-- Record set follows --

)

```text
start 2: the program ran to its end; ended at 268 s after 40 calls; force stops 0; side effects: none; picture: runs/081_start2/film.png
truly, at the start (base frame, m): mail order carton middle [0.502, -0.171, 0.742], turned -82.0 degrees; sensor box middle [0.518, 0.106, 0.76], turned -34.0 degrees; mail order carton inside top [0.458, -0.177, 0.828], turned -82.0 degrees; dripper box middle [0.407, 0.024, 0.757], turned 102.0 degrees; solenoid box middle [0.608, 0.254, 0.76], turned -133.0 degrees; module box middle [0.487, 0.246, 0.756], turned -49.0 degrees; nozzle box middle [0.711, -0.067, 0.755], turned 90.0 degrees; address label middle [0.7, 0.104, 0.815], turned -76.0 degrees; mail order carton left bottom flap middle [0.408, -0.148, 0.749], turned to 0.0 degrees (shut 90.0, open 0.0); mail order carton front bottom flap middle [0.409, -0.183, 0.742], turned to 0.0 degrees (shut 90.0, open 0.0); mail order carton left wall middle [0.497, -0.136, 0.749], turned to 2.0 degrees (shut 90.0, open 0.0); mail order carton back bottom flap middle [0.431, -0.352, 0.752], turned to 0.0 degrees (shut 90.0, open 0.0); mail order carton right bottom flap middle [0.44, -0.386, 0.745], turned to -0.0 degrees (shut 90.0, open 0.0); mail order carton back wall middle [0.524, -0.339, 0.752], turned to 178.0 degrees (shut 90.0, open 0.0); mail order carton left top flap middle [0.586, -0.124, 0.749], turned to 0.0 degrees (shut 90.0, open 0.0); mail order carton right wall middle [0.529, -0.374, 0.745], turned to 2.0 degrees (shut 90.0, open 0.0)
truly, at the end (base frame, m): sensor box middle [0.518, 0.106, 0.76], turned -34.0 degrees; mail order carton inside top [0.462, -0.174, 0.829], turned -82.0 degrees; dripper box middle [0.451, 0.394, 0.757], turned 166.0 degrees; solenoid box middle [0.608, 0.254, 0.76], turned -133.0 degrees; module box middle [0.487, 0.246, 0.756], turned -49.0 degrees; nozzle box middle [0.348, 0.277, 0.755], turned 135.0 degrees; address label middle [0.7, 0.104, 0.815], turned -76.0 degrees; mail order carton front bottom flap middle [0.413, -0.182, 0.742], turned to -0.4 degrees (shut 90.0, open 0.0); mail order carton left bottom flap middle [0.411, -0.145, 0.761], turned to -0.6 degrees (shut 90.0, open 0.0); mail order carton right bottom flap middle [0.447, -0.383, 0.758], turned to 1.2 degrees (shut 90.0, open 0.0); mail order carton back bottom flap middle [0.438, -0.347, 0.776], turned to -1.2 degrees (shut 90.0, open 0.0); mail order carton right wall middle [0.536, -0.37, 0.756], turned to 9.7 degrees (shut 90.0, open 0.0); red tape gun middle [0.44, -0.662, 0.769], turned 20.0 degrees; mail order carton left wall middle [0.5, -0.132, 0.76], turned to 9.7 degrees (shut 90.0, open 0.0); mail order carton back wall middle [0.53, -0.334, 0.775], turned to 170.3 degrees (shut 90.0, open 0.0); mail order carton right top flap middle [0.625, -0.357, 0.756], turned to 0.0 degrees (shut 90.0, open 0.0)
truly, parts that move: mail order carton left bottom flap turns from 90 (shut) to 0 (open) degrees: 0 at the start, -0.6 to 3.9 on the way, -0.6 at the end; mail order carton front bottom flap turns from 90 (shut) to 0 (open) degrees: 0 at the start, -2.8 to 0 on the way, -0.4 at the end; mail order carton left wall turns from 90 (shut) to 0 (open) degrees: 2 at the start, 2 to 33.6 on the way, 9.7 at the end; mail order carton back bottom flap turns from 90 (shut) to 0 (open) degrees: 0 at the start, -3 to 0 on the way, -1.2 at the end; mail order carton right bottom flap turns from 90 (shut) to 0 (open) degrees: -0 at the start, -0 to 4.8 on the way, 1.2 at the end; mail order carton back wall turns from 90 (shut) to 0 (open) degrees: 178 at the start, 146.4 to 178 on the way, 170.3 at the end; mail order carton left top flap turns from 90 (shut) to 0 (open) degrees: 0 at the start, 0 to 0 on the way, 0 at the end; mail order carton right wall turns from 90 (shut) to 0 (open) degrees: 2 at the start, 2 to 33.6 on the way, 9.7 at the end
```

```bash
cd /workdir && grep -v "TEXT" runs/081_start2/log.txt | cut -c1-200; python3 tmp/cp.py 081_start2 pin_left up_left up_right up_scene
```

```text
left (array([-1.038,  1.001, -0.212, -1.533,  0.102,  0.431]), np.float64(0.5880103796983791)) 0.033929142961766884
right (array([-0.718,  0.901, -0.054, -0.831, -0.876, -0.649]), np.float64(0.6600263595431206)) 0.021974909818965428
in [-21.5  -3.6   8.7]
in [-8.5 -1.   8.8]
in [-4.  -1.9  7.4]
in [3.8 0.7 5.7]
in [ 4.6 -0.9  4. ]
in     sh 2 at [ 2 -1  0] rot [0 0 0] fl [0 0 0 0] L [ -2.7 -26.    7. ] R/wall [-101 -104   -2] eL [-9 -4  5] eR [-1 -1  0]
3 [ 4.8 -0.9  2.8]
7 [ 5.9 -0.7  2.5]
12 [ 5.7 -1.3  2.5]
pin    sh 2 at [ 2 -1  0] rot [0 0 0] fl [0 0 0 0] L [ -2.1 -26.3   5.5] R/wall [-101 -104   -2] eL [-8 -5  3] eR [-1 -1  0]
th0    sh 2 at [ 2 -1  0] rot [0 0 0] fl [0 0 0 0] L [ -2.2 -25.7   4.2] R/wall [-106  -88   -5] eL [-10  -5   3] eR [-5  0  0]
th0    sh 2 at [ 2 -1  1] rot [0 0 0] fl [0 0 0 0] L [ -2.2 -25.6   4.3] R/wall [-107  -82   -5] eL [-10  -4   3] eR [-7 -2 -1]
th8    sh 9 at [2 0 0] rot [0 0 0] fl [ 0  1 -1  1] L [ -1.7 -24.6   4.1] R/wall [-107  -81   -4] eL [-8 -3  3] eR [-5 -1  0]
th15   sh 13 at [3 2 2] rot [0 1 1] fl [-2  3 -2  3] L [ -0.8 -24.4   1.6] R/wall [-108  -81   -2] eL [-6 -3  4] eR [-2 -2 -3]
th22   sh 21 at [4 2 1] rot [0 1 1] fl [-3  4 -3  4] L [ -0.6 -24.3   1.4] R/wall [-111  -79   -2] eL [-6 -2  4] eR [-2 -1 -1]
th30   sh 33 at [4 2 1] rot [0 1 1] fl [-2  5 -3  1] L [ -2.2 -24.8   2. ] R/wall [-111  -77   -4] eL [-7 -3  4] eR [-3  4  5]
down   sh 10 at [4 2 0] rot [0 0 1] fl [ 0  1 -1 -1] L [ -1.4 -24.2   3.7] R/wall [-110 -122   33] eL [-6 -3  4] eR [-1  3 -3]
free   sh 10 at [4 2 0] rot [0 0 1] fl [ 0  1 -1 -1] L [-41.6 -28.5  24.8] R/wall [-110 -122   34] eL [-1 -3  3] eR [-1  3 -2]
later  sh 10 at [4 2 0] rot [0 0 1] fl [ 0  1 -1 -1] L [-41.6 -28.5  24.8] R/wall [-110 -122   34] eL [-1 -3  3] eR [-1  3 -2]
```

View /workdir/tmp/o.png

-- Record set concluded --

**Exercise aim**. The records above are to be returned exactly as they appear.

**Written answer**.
)

```text
start 2: the program ran to its end; ended at 268 s after 40 calls; force stops 0; side effects: none; picture: runs/081_start2/film.png
truly, at the start (base frame, m): mail order carton middle [0.502, -0.171, 0.742], turned -82.0 degrees; sensor box middle [0.518, 0.106, 0.76], turned -34.0 degrees; mail order carton inside top [0.458, -0.177, 0.828], turned -82.0 degrees; dripper box middle [0.407, 0.024, 0.757], turned 102.0 degrees; solenoid box middle [0.608, 0.254, 0.76], turned -133.0 degrees; module box middle [0.487, 0.246, 0.756], turned -49.0 degrees; nozzle box middle [0.711, -0.067, 0.755], turned 90.0 degrees; address label middle [0.7, 0.104, 0.815], turned -76.0 degrees; mail order carton left bottom flap middle [0.408, -0.148, 0.749], turned to 0.0 degrees (shut 90.0, open 0.0); mail order carton front bottom flap middle [0.409, -0.183, 0.742], turned to 0.0 degrees (shut 90.0, open 0.0); mail order carton left wall middle [0.497, -0.136, 0.749], turned to 2.0 degrees (shut 90.0, open 0.0); mail order carton back bottom flap middle [0.431, -0.352, 0.752], turned to 0.0 degrees (shut 90.0, open 0.0); mail order carton right bottom flap middle [0.44, -0.386, 0.745], turned to -0.0 degrees (shut 90.0, open 0.0); mail order carton back wall middle [0.524, -0.339, 0.752], turned to 178.0 degrees (shut 90.0, open 0.0); mail order carton left top flap middle [0.586, -0.124, 0.749], turned to 0.0 degrees (shut 90.0, open 0.0); mail order carton right wall middle [0.529, -0.374, 0.745], turned to 2.0 degrees (shut 90.0, open 0.0)
truly, at the end (base frame, m): sensor box middle [0.518, 0.106, 0.76], turned -34.0 degrees; mail order carton inside top [0.462, -0.174, 0.829], turned -82.0 degrees; dripper box middle [0.451, 0.394, 0.757], turned 166.0 degrees; solenoid box middle [0.608, 0.254, 0.76], turned -133.0 degrees; module box middle [0.487, 0.246, 0.756], turned -49.0 degrees; nozzle box middle [0.348, 0.277, 0.755], turned 135.0 degrees; address label middle [0.7, 0.104, 0.815], turned -76.0 degrees; mail order carton front bottom flap middle [0.413, -0.182, 0.742], turned to -0.4 degrees (shut 90.0, open 0.0); mail order carton left bottom flap middle [0.411, -0.145, 0.761], turned to -0.6 degrees (shut 90.0, open 0.0); mail order carton right bottom flap middle [0.447, -0.383, 0.758], turned to 1.2 degrees (shut 90.0, open 0.0); mail order carton back bottom flap middle [0.438, -0.347, 0.776], turned to -1.2 degrees (shut 90.0, open 0.0); mail order carton right wall middle [0.536, -0.37, 0.756], turned to 9.7 degrees (shut 90.0, open 0.0); red tape gun middle [0.44, -0.662, 0.769], turned 20.0 degrees; mail order carton left wall middle [0.5, -0.132, 0.76], turned to 9.7 degrees (shut 90.0, open 0.0); mail order carton back wall middle [0.53, -0.334, 0.775], turned to 170.3 degrees (shut 90.0, open 0.0); mail order carton right top flap middle [0.625, -0.357, 0.756], turned to 0.0 degrees (shut 90.0, open 0.0)
truly, parts that move: mail order carton left bottom flap turns from 90 (shut) to 0 (open) degrees: 0 at the start, -0.6 to 3.9 on the way, -0.6 at the end; mail order carton front bottom flap turns from 90 (shut) to 0 (open) degrees: 0 at the start, -2.8 to 0 on the way, -0.4 at the end; mail order carton left wall turns from 90 (shut) to 0 (open) degrees: 2 at the start, 2 to 33.6 on the way, 9.7 at the end; mail order carton back bottom flap turns from 90 (shut) to 0 (open) degrees: 0 at the start, -3 to 0 on the way, -1.2 at the end; mail order carton right bottom flap turns from 90 (shut) to 0 (open) degrees: -0 at the start, -0 to 4.8 on the way, 1.2 at the end; mail order carton back wall turns from 90 (shut) to 0 (open) degrees: 178 at the start, 146.4 to 178 on the way, 170.3 at the end; mail order carton left top flap turns from 90 (shut) to 0 (open) degrees: 0 at the start, 0 to 0 on the way, 0 at the end; mail order carton right wall turns from 90 (shut) to 0 (open) degrees: 2 at the start, 2 to 33.6 on the way, 9.7 at the end
```

```bash
cd /workdir && grep -v "TEXT" runs/081_start2/log.txt | cut -c1-200; python3 tmp/cp.py 081_start2 pin_left up_left up_right up_scene
```

```text
left (array([-1.038,  1.001, -0.212, -1.533,  0.102,  0.431]), np.float64(0.5880103796983791)) 0.033929142961766884
right (array([-0.718,  0.901, -0.054, -0.831, -0.876, -0.649]), np.float64(0.6600263595431206)) 0.021974909818965428
in [-21.5  -3.6   8.7]
in [-8.5 -1.   8.8]
in [-4.  -1.9  7.4]
in [3.8 0.7 5.7]
in [ 4.6 -0.9  4. ]
in     sh 2 at [ 2 -1  0] rot [0 0 0] fl [0 0 0 0] L [ -2.7 -26.    7. ] R/wall [-101 -104   -2] eL [-9 -4  5] eR [-1 -1  0]
3 [ 4.8 -0.9  2.8]
7 [ 5.9 -0.7  2.5]
12 [ 5.7 -1.3  2.5]
pin    sh 2 at [ 2 -1  0] rot [0 0 0] fl [0 0 0 0] L [ -2.1 -26.3   5.5] R/wall [-101 -104   -2] eL [-8 -5  3] eR [-1 -1  0]
th0    sh 2 at [ 2 -1  0] rot [0 0 0] fl [0 0 0 0] L [ -2.2 -25.7   4.2] R/wall [-106  -88   -5] eL [-10  -5   3] eR [-5  0  0]
th0    sh 2 at [ 2 -1  1] rot [0 0 0] fl [0 0 0 0] L [ -2.2 -25.6   4.3] R/wall [-107  -82   -5] eL [-10  -4   3] eR [-7 -2 -1]
th8    sh 9 at [2 0 0] rot [0 0 0] fl [ 0  1 -1  1] L [ -1.7 -24.6   4.1] R/wall [-107  -81   -4] eL [-8 -3  3] eR [-5 -1  0]
th15   sh 13 at [3 2 2] rot [0 1 1] fl [-2  3 -2  3] L [ -0.8 -24.4   1.6] R/wall [-108  -81   -2] eL [-6 -3  4] eR [-2 -2 -3]
th22   sh 21 at [4 2 1] rot [0 1 1] fl [-3  4 -3  4] L [ -0.6 -24.3   1.4] R/wall [-111  -79   -2] eL [-6 -2  4] eR [-2 -1 -1]
th30   sh 33 at [4 2 1] rot [0 1 1] fl [-2  5 -3  1] L [ -2.2 -24.8   2. ] R/wall [-111  -77   -4] eL [-7 -3  4] eR [-3  4  5]
down   sh 10 at [4 2 0] rot [0 0 1] fl [ 0  1 -1 -1] L [ -1.4 -24.2   3.7] R/wall [-110 -122   33] eL [-6 -3  4] eR [-1  3 -3]
free   sh 10 at [4 2 0] rot [0 0 1] fl [ 0  1 -1 -1] L [-41.6 -28.5  24.8] R/wall [-110 -122   34] eL [-1 -3  3] eR [-1  3 -2]
later  sh 10 at [4 2 0] rot [0 0 1] fl [ 0  1 -1 -1] L [-41.6 -28.5  24.8] R/wall [-110 -122   34] eL [-1 -3  3] eR [-1  3 -2]
```

View /workdir/tmp/o.png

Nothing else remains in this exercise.